Love Handles (Oakland Hills #1)(89)
But the presentation—every garment and board and sketch and swatch—had been ruined.
He wouldn’t do this.
A knock of the door made her heart jump into her throat. She pressed a hand over her chest and tried to breathe.
But who would? Could Ellen have slipped in without being noticed?
Her own mother?
The mere possibility filled her with raw, confused pain. In a daze, Bev walked slowly over to the door but didn’t open it. “Yes?” Her voice sounded calm and far away.
“Bev?” Rachel asked.
Eager to commiserate, she reached to unlock the door—and stopped herself. For some reason she couldn’t articulate to herself, she didn’t want to let Rachel see the destruction. It would be horrible for morale, and the temptation for Rachel to gossip would be too great.
“Yes?” Bev let her hand drop to her side.
Silence. Then, “I’m done with lunch. I could meet now if you want.”
“No. Five is still better for me.”
After another long pause, Rachel said, “All right,” and there was silence again.
Bev took a deep breath, grateful she didn’t have to soothe Rachel as well as herself. She put her palm on the door and closed her eyes.
Think.
All she’d done since Liam had left was think. Nobody was left to talk to—she’d alienated her aunt, her mother, her sister, and now Liam.
She turned back around and stared at the carnage, jaw clenched. If not Liam or her family, then who would do this?
Who wants me to fail?
Her foot caught on a balled-up sweatshirt on the floor. She picked it up. It was the charcoal hoodie Liam had wanted Annabelle to wear, marked up with the dusty wheel-marks of an office chair.
Her first design, and he’d liked it.
She sank down in Liam’s chair, picked up the plastic hangtag gun on the edge of the desk and pointed it at the door where she’d last seen him.
Unsatisfied with her target, she pointed it at her own head, the small metal needle poking her in the temple, and squeezed the trigger.
“Pow,” she said.
Chapter 22
“Liam, it’s for you.”
It was late Tuesday afternoon. April stood in the doorway waving the phone while Liam scraped the last stripes of peeling paint off his bedroom dresser. “I’m busy. Who is it?”

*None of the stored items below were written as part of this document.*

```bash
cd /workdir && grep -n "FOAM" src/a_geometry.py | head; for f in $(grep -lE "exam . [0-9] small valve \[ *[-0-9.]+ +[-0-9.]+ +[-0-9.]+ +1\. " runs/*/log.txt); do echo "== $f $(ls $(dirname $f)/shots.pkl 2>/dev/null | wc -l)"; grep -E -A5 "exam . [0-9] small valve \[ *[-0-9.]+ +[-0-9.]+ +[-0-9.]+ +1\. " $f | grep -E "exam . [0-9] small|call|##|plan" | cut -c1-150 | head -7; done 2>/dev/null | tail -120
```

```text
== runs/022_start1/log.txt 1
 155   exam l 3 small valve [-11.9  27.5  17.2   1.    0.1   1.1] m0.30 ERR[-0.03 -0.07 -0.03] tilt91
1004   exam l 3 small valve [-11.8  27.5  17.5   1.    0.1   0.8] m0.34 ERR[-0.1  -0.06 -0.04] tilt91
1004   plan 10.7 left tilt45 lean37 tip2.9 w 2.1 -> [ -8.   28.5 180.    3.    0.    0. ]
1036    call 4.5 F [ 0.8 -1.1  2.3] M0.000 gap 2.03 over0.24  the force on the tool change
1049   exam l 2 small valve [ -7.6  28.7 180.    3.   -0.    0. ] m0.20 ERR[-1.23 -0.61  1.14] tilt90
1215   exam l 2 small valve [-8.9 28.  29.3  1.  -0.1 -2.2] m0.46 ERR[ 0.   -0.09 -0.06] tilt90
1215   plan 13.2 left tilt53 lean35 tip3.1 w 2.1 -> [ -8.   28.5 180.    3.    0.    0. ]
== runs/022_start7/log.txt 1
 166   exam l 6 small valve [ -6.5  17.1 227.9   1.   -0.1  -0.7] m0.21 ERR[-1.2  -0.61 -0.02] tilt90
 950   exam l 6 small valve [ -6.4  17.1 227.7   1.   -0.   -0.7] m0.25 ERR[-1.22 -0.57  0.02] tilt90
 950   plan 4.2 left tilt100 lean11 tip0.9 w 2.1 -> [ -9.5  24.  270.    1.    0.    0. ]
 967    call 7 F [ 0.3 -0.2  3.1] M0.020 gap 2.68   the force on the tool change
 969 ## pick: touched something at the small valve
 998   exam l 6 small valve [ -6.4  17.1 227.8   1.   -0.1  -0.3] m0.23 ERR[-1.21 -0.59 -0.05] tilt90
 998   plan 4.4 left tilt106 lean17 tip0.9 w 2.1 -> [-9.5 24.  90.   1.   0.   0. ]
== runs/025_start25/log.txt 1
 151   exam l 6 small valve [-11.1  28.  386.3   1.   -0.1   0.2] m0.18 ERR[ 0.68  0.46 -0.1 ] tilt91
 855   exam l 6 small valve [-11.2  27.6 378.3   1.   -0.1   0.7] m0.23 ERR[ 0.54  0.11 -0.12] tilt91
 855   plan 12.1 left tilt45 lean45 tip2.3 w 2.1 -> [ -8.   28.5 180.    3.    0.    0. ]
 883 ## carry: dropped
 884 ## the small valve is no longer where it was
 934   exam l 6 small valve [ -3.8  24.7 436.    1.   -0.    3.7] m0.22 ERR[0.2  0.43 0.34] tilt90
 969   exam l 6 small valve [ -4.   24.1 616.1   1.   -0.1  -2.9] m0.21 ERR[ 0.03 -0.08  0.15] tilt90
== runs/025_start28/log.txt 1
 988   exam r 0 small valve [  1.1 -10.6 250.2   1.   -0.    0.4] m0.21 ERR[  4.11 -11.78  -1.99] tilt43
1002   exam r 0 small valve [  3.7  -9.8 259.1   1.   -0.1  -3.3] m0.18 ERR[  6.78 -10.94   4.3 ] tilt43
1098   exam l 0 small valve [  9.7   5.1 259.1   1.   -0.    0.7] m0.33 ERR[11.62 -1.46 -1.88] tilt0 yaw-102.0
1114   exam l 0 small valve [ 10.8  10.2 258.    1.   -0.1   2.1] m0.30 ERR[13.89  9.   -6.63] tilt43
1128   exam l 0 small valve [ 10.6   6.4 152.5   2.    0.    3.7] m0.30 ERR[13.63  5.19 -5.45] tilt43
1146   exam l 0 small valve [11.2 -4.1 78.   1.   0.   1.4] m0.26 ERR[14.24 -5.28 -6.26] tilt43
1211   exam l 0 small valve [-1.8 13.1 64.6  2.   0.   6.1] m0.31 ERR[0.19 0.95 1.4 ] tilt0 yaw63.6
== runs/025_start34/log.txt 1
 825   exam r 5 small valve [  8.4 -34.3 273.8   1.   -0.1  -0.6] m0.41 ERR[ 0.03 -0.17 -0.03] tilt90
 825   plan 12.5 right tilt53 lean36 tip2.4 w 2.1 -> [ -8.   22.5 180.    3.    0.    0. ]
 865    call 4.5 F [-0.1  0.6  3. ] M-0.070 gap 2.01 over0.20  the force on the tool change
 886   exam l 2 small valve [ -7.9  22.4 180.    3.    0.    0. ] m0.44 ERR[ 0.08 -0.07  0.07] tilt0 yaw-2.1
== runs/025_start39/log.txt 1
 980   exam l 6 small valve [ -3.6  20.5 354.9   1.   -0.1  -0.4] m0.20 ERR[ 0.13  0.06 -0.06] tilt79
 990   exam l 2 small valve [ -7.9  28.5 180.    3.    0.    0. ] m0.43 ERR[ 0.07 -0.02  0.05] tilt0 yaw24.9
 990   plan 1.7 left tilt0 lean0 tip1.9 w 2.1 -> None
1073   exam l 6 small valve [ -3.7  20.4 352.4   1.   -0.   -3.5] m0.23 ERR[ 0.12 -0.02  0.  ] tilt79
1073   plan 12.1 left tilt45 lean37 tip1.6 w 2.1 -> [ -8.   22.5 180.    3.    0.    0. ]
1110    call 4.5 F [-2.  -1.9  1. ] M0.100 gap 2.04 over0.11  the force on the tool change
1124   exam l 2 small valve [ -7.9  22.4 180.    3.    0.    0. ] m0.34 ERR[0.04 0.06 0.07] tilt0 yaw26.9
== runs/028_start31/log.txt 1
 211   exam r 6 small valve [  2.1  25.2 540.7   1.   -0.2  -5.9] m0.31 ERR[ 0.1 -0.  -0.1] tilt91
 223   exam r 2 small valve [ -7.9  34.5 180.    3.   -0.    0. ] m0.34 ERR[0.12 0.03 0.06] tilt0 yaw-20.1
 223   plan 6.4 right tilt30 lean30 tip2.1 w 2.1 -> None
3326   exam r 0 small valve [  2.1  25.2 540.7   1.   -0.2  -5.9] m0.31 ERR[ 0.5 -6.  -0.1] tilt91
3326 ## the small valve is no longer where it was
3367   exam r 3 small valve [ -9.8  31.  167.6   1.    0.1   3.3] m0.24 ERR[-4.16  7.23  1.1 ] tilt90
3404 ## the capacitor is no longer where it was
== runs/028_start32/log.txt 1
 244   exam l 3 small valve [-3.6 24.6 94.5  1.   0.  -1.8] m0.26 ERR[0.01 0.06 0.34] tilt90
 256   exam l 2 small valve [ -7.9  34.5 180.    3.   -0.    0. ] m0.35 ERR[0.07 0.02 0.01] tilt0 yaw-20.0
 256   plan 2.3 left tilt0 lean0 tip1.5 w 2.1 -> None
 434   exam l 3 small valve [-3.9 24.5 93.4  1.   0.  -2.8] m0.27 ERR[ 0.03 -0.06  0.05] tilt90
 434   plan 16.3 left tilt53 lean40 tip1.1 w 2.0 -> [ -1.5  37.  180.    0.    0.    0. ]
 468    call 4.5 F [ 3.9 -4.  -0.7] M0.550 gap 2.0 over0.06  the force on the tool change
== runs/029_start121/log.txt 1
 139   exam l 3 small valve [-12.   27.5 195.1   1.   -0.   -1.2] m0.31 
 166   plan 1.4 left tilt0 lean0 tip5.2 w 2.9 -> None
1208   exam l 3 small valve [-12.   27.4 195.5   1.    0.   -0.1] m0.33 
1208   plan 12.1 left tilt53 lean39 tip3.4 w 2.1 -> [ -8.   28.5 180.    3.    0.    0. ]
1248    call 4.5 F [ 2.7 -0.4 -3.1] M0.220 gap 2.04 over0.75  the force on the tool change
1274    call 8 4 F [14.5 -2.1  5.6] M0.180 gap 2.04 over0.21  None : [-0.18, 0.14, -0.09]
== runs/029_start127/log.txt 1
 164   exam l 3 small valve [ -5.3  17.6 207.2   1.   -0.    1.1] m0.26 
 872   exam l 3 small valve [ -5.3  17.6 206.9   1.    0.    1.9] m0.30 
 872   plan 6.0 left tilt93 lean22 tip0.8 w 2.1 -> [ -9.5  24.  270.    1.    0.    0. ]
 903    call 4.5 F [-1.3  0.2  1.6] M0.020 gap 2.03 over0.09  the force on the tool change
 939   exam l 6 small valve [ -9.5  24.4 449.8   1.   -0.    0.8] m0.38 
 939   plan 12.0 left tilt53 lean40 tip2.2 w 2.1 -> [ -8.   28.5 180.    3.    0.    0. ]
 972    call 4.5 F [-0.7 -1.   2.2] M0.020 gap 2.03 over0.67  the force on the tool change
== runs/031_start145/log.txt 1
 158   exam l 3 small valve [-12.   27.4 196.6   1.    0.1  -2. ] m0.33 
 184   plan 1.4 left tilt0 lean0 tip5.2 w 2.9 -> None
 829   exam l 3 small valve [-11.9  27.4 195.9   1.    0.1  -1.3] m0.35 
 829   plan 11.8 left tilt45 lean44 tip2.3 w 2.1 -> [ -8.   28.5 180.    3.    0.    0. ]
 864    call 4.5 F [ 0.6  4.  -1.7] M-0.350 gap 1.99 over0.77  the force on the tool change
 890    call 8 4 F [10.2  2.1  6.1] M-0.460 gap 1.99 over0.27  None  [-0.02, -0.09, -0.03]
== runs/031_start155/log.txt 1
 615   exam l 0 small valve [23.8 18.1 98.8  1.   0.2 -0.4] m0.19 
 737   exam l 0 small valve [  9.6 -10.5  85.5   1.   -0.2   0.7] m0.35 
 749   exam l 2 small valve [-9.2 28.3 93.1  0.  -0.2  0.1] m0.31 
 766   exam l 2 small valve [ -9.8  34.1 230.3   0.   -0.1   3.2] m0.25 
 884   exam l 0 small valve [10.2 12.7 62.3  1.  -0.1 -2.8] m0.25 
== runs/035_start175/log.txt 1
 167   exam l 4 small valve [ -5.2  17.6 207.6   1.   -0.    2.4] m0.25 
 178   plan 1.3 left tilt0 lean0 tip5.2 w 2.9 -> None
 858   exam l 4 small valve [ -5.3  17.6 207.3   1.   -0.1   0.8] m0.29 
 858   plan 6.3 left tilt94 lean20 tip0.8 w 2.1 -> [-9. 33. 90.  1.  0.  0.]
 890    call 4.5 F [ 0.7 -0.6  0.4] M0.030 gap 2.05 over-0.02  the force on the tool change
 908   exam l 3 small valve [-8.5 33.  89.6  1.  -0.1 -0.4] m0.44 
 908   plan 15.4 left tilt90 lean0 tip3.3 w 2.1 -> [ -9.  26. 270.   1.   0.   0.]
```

“You haven’t slept in days. Take a break already. Lord.”
“Who is it?”
“Not her. Unfortunately.”
Warily Liam put down the scraper and wiped the sweat off his forehead with his wrist, studying April’s face for any hint of matchmaking. Since Sunday she’d been the All Bev, All the Time channel, as though she’d never seen him have trouble getting over a woman before and suddenly was obsessed with uniting him with his one true soulmate.
He took off his gloves and snatched the phone out of her hands. “You just want the condo to yourself,” he muttered, then into the phone he asked, “Hello?”
“Hi, Liam,” came a depressed, familiar voice. Kimberly Jaeger, his ex, now at Target. She sounded even unhappier than usual.
“Hey, good thing you called,” he said. “Change of plans—”
“Oh, thank God,” Kimberly sighed. “I was feeling guilty.”
He closed his eyes. “Don’t say it.”
“I can’t do it. If it was just you and me, unofficially chatting, you know, catching up—”
“You can still do that. Just do that with Bev.”
The phone went quiet. “I can’t.”
“There’s no difference. It’s the same product line. Just I won’t be there.”
“Why do you care? You quit.” She paused. “What happened—did she get too serious? I thought that was why you never fooled around at work anymore.”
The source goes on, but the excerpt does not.